My grandfather once took me out in the middle of Lake Champlain in an old rowboat that was both leaky and low enough in the water that even mild waves might lap a little over. We had two coolwhip bowls and I was almost constantly employed in the business of bailing. When I expressed my frustration with the bailing he told me that I could easily lose the war against the water but I could not win it, except by getting safely back to the shore. Neither the leaking water nor the pervasive culture will take a break just because we do, and if we fail to bail out each other's boats we are consigning each other to dreadful swampings. Not discussing sex in Church surrenders the discussion to the world, whose beliefs do not line up with God’s design for sexuality.

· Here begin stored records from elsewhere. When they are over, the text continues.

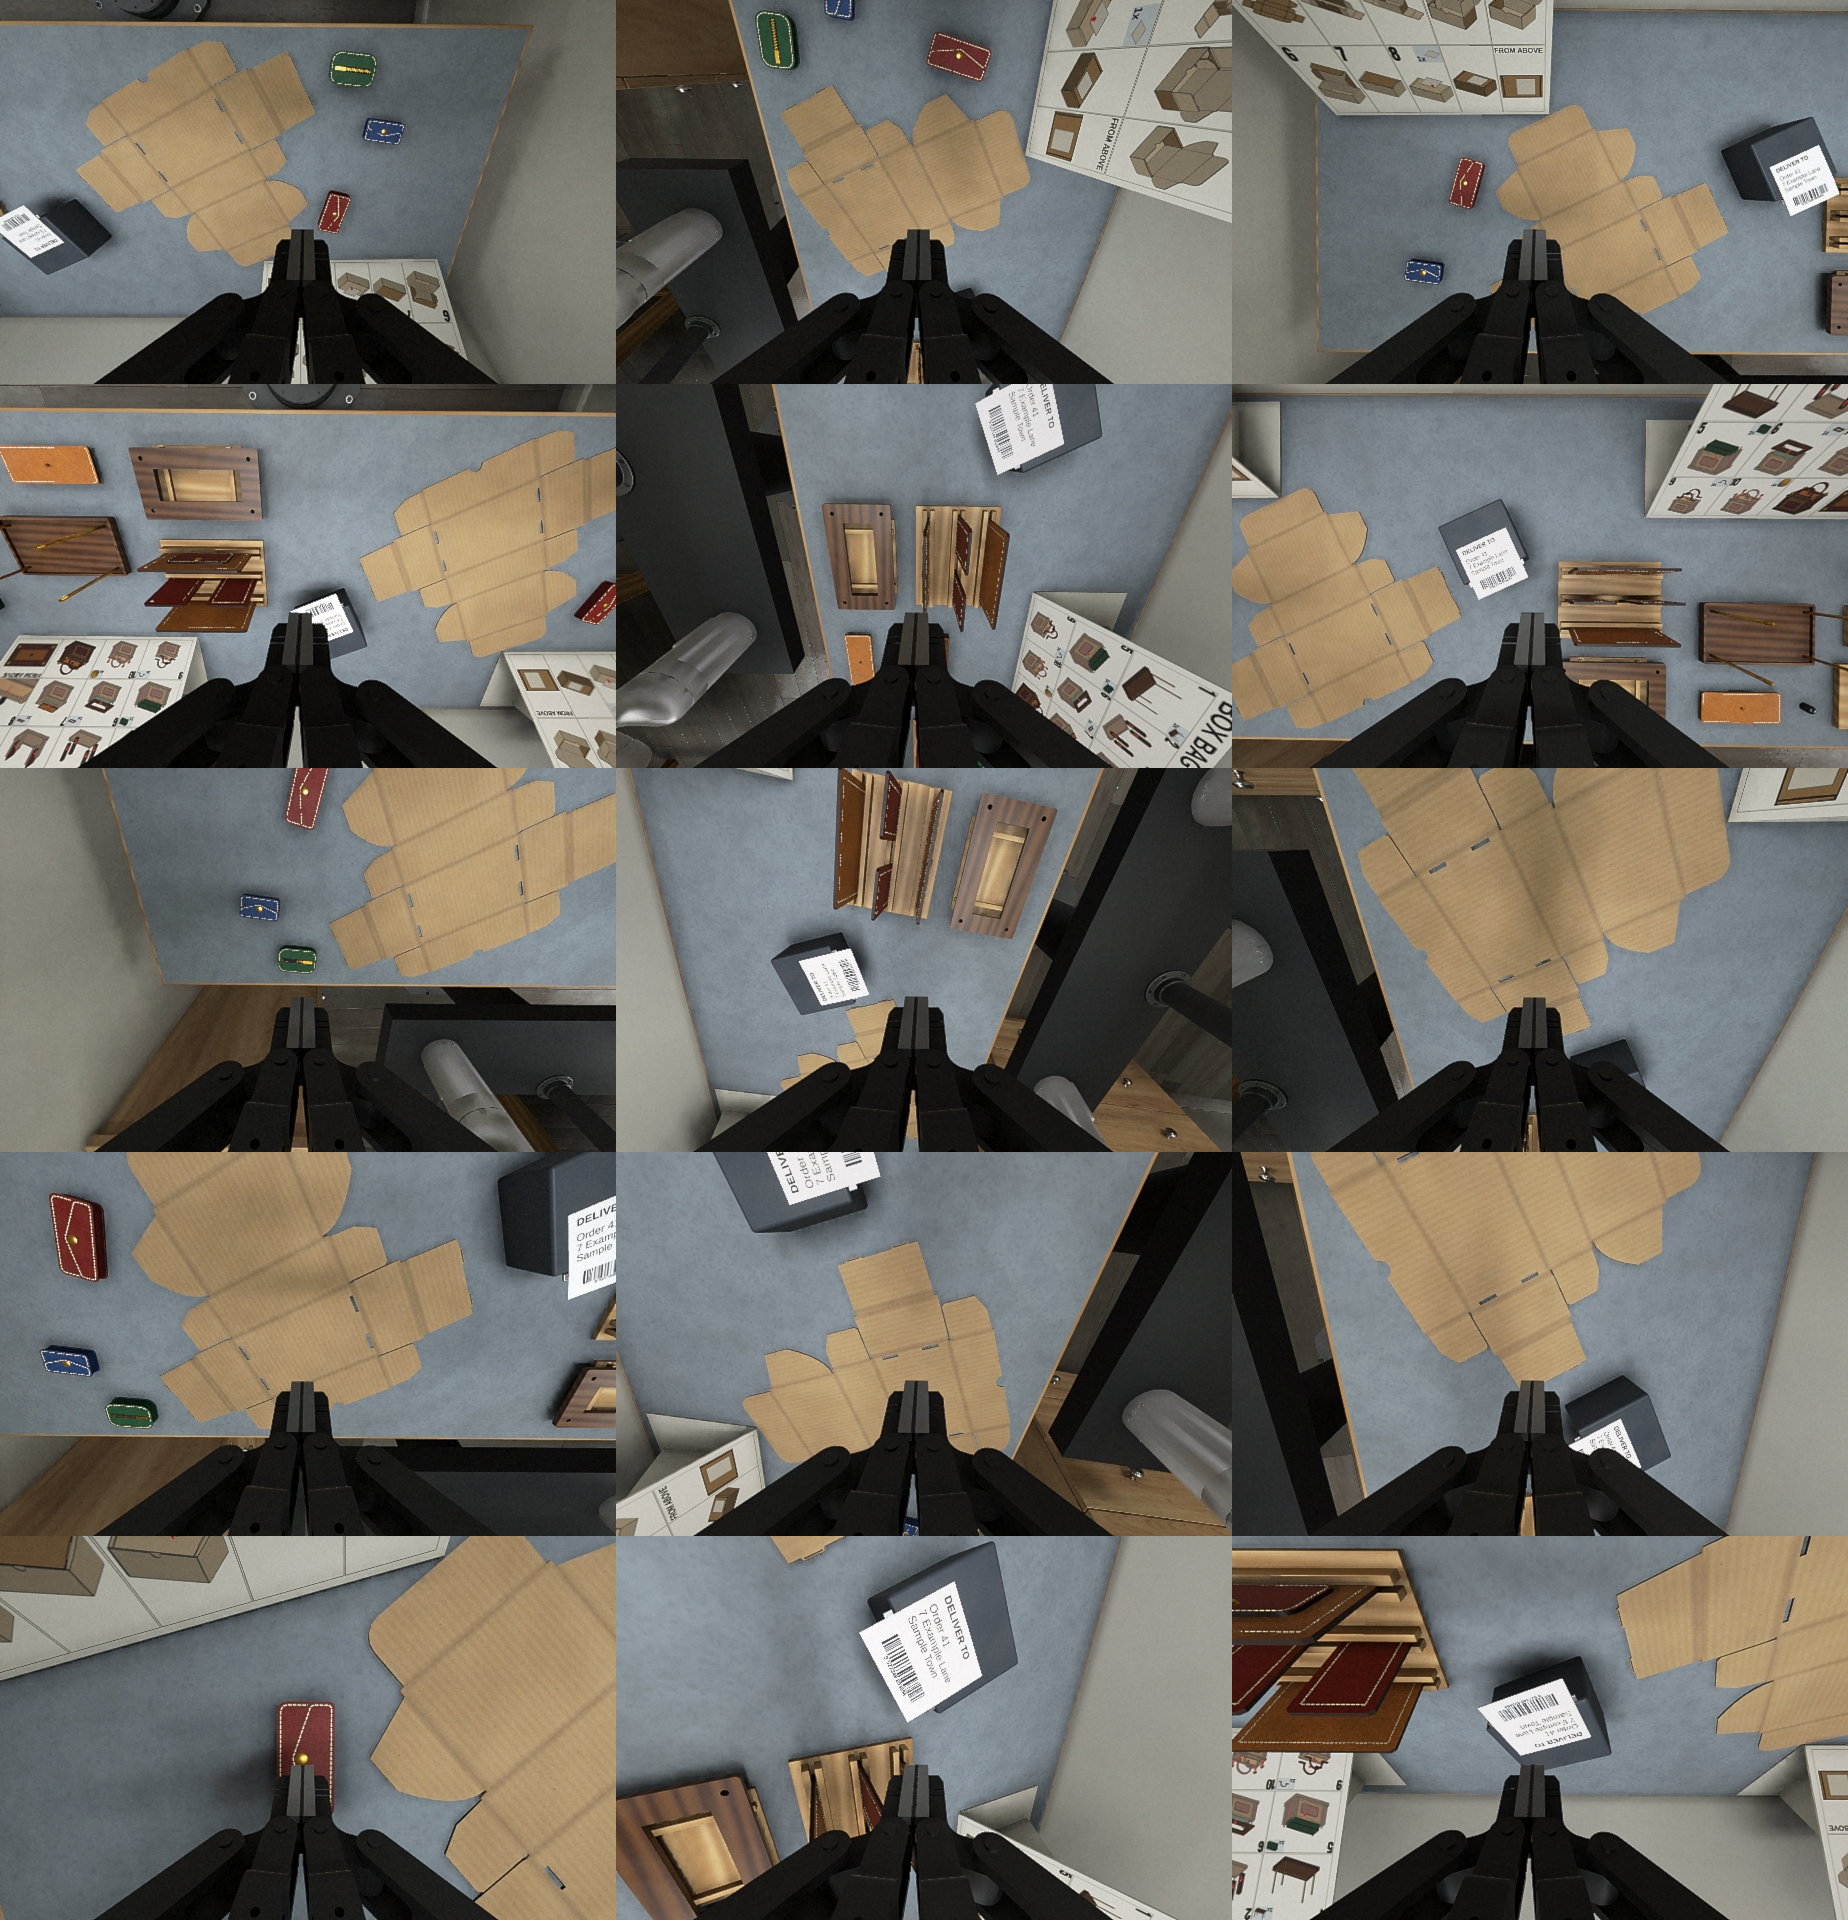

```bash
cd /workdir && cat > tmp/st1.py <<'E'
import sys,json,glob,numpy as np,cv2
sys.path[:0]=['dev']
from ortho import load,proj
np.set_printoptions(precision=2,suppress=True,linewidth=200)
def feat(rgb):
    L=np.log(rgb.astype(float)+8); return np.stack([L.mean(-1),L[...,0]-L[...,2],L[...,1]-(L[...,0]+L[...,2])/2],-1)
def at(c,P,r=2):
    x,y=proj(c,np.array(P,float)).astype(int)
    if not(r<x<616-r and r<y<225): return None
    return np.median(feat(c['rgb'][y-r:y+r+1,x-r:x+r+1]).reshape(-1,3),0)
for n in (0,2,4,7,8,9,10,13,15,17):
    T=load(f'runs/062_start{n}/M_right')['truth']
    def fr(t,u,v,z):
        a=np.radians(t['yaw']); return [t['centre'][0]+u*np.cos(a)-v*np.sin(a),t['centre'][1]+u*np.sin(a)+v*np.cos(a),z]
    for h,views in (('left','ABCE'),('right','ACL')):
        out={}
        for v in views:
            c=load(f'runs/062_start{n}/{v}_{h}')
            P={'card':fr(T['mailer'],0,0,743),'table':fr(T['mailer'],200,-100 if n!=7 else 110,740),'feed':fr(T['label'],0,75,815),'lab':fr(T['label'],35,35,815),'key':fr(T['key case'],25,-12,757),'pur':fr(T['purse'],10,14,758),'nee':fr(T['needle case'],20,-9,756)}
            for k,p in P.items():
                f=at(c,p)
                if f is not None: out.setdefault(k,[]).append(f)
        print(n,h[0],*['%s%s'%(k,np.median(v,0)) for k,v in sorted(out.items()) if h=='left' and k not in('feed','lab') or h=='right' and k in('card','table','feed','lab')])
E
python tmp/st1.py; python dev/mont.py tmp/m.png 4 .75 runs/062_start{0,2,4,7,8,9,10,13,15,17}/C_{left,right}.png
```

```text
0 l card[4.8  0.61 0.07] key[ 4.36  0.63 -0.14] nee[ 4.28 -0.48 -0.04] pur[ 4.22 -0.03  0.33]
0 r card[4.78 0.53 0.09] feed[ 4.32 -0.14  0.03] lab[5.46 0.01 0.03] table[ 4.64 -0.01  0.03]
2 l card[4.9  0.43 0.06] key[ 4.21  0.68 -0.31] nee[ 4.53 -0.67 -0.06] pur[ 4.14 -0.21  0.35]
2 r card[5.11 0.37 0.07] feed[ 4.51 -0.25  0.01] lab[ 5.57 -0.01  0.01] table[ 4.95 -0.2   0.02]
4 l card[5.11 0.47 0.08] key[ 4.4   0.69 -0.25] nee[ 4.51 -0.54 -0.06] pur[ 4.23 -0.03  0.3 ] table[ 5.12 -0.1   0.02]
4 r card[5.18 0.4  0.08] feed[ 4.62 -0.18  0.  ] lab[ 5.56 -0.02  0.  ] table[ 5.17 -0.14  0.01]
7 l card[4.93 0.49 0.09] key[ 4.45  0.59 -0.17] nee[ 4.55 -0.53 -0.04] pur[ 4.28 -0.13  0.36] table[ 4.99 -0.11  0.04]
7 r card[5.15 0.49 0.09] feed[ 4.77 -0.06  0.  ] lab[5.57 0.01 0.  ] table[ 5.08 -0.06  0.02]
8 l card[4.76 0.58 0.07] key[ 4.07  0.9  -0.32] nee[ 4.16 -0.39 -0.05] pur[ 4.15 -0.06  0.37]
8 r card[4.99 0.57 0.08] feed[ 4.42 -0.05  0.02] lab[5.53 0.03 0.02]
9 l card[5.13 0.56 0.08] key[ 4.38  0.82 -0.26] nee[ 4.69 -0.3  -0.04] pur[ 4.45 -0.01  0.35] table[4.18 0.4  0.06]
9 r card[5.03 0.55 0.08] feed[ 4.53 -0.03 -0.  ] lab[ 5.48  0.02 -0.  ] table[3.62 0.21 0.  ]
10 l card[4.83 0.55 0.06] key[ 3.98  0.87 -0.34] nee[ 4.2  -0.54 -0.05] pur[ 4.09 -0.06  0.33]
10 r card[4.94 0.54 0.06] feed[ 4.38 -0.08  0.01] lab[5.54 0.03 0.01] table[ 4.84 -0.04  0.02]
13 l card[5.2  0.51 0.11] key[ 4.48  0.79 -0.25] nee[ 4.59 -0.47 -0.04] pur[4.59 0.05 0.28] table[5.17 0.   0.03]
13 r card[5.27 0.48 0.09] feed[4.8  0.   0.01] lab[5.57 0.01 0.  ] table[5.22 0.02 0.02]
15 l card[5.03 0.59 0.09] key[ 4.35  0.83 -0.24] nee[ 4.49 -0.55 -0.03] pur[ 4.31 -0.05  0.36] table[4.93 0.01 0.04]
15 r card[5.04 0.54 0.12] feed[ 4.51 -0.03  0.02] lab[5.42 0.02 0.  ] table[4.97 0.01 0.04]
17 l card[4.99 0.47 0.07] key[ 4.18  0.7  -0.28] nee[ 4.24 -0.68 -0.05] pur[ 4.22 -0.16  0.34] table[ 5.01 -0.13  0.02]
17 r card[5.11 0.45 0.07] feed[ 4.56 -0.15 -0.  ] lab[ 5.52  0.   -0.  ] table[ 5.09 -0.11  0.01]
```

2. It is pertinent and of interest to everyone.
The topic of human sexuality applies to every person, regardless of age and situation, and most people have a lot of questions on the topic. If people are concerned and curious that’s an “in” the church can’t afford to ignore.
3. Scriptural fidelity
If all scripture is God-breathed and useful for teaching and edification (2 Timothy 3:16), then our preaching content should be roughly proportional to scriptural content. If God felt it was worth revealing we should, in humility, consider it no less worthy of proclaiming.
4. Romantic hope
If you listen closely you will hear that a lot of our cultural language about sex is tinged with a sad cynicism. Real romance has been a casualty of our sexually permissive and libertine culture. And the church can create space for real romantic hope for longing people by restoring a biblical approach to sexuality wherever we can. Where people follow God’s heart for human sexuality there is more sexual joy and romantic delight. As Christians, we should be aiming to understand and apply God’s word in all aspects of our lives (Colossians 3:16), including (but not limited to) sex and romantic relationships (2 Timothy 2:15).